Dreyfus and Kelly use a character in DFW’s The Pale King, Mitchell Drinion, to make their point. Drinion is DFW’s absurd hero: he has the most mind-numbing job imaginable, and he is not only at peace with it, but he is happy. Their critiques are threefold. First, it sets an incredibly high bar for happiness. It says humans need a very intense sense of awareness to be happy, but by adopting that awareness, people naturally become aware of how often they themselves fall short of the ideal. Second, the authors question the value of Drinion’s happiness. If he lives his entire life in a contented haze, can he even know that he is happy, with nothing to compare it to? Is the ideal state really one with no apparent variation in human emotion. Finally, DFW’s “ecstatic bliss” comes about through the careful harnessing of the human will, which is a rather dangerous place to expect to find it. Unless we’re talking to Nietzsche, the odds of success are near zero. The implied conclusion of the chapter is, ‘no wonder DFW killed himself!’

I’m not sure this is entirely fair to DFW. As with most all pop philosophy works (perhaps all philosophy?), the book needs a target; something for the authors to pit their argument against. While useful and often mostly true, this technique can lead the authors to over-simplify the views of their target, and set them up as something of a straw man. The Drinion character is an extreme example, probably deliberately set up to be ridiculous, and we need not accept all of DFW’s nihilistic premises, or go as far as Drinion does on the road to ecstatic bliss, to find something useful in his writing. My takeaway for “This Is Water” can stop at agreement with his views on worship and acknowledge an occasional need for greater awareness for my surroundings and leave it at that. It can still be a profound piece, even if I disagree with DFW’s over-emphasis on the will as opposed to other parts of the human psyche (soul?) and think we need to go through cycles of emotion to truly understand things.

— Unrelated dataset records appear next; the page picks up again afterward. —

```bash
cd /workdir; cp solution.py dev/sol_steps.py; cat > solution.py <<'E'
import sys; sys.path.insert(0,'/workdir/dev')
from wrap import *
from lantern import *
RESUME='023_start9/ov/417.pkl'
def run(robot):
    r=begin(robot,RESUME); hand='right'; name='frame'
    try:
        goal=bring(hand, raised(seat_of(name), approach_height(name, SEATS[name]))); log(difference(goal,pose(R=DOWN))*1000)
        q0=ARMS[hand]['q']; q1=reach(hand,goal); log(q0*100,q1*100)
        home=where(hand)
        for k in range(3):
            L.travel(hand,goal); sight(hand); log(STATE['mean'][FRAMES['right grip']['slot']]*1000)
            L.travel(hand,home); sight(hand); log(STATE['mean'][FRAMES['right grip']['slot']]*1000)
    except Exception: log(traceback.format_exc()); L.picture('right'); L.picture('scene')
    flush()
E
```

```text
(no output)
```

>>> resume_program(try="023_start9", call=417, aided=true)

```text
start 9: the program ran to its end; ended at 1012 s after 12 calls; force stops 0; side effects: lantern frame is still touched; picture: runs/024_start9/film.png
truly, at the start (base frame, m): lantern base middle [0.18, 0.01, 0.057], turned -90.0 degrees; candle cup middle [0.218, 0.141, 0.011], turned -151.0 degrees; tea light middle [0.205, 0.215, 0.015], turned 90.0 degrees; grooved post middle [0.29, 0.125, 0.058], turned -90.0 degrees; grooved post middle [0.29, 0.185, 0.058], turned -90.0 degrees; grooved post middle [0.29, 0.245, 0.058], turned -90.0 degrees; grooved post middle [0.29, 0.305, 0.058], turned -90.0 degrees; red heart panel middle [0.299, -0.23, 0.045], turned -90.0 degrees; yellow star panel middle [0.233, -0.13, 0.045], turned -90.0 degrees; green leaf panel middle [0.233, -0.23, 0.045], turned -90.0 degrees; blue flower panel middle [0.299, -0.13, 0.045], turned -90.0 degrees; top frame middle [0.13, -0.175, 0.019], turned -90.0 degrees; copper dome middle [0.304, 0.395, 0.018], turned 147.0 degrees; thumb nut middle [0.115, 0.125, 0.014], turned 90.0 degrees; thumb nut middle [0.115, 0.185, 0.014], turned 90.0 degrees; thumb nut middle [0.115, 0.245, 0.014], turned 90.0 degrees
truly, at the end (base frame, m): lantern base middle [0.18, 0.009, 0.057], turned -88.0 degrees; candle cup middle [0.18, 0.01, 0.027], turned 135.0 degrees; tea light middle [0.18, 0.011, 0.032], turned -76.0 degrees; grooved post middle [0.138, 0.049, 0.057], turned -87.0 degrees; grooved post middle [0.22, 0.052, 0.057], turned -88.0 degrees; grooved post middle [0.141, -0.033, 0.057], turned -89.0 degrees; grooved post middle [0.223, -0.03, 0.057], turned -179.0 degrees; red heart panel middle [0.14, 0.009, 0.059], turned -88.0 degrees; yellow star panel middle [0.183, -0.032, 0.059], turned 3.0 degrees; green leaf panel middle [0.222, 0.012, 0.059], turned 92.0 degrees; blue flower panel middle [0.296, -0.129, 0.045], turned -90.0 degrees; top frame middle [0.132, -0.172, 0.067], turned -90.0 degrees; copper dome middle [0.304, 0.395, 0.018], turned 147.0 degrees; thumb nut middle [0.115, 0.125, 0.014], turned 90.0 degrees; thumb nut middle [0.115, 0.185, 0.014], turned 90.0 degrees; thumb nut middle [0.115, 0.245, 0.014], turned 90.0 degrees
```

At this point, a disclaimer is probably necessary: I’ve only ever read a few of DFW’s short stories. To be completely honest, I find his prose rather pedantic and filled with a lot of post-modern navel-gazing. It is possible that I am being very unfair to him in my judgments, and for a variety of reasons. He is brilliant, obviously, and if I were to take the effort to read Infinite Jest or The Pale King, I’m sure I’d wrestle with it and get something out of it.

At any rate, Dreyfus and Kelly’s book was a welcome addition to my thoughts on any number of themes, and did a very good job of putting words to the thoughts I’d often had when studying various strains of existential philosophy: “this is all very lovely,  but something about this view of humanity just isn’t quite complete.” I can know throw their views into the cycle and see how they hold up under further scrutiny.

If the rest of the book proves as compelling as this chapter, I’ll have more on it, though I also promise I will have some less esoteric content on the way soon, too.